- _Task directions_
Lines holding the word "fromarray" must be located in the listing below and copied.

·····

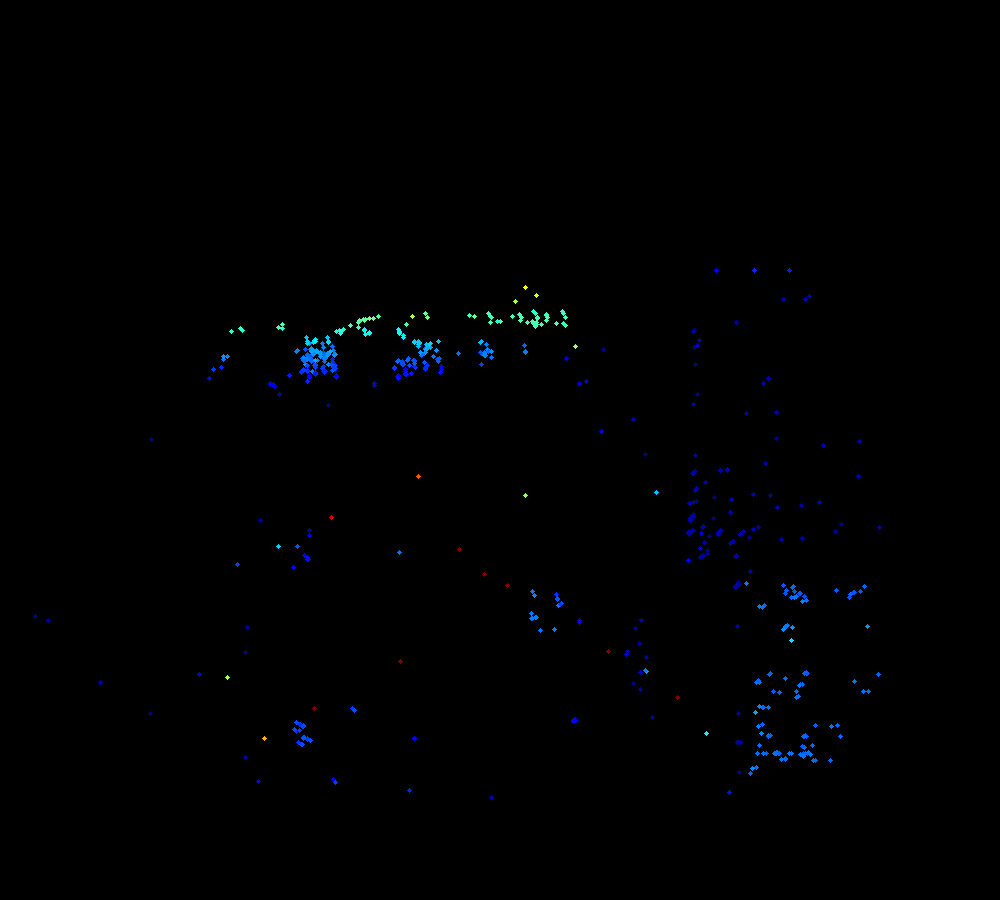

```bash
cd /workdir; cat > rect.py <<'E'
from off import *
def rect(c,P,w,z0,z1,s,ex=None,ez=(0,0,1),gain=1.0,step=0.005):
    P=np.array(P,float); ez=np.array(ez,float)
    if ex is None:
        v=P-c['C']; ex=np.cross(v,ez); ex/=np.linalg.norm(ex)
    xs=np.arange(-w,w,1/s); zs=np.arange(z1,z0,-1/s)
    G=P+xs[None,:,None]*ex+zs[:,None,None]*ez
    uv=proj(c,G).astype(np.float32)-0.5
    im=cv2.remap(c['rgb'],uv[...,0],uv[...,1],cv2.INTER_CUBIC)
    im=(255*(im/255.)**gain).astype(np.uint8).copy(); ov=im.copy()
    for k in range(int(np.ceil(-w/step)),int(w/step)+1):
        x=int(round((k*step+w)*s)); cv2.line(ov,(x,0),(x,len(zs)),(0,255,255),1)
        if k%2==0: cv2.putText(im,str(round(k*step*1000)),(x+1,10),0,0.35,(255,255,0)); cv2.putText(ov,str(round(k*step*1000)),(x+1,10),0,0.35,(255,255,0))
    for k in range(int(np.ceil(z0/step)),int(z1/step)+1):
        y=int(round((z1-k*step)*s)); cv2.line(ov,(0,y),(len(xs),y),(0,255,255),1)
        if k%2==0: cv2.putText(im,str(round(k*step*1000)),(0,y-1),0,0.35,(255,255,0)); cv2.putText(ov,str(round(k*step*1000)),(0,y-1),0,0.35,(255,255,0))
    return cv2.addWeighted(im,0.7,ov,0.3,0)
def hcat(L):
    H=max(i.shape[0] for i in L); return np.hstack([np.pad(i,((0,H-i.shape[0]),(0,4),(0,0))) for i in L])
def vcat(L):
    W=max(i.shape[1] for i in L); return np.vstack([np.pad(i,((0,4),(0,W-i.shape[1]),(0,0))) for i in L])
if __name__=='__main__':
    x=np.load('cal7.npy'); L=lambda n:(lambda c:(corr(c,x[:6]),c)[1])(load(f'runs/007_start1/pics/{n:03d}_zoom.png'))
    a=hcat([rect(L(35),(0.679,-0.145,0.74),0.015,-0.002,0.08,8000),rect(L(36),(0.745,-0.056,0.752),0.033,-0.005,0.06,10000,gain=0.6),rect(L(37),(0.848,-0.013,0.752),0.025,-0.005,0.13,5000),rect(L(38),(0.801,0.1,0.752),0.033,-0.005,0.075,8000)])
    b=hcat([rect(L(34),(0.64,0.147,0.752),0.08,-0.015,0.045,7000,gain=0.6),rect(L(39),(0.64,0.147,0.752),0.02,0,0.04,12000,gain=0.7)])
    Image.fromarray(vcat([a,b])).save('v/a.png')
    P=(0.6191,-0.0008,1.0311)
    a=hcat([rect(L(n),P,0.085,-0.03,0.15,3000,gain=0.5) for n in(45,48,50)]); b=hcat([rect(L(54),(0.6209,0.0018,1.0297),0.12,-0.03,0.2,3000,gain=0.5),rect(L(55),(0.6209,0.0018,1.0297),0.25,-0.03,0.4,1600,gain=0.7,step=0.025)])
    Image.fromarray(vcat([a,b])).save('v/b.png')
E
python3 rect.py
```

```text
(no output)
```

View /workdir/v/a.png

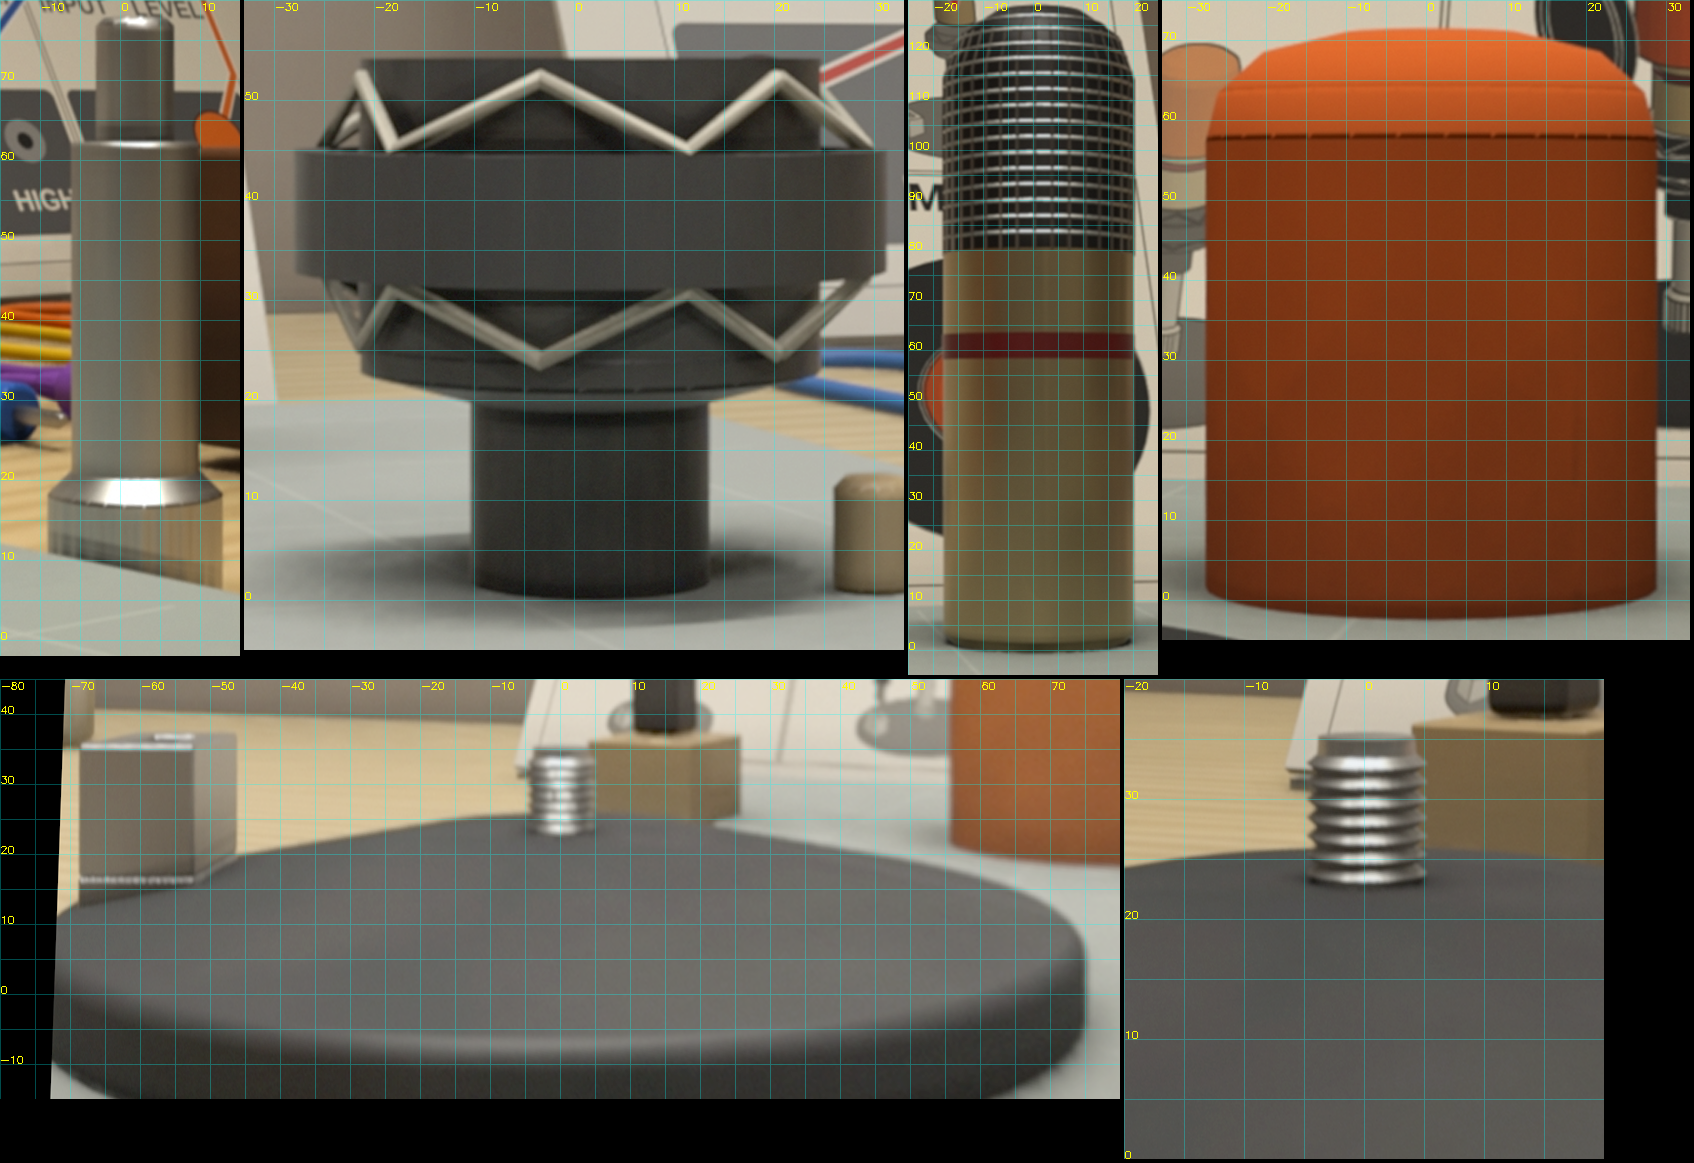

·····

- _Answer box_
    Image.fromarray(vcat([a,b])).save('v/a.png')
    Image.fromarray(vcat([a,b])).save('v/b.png')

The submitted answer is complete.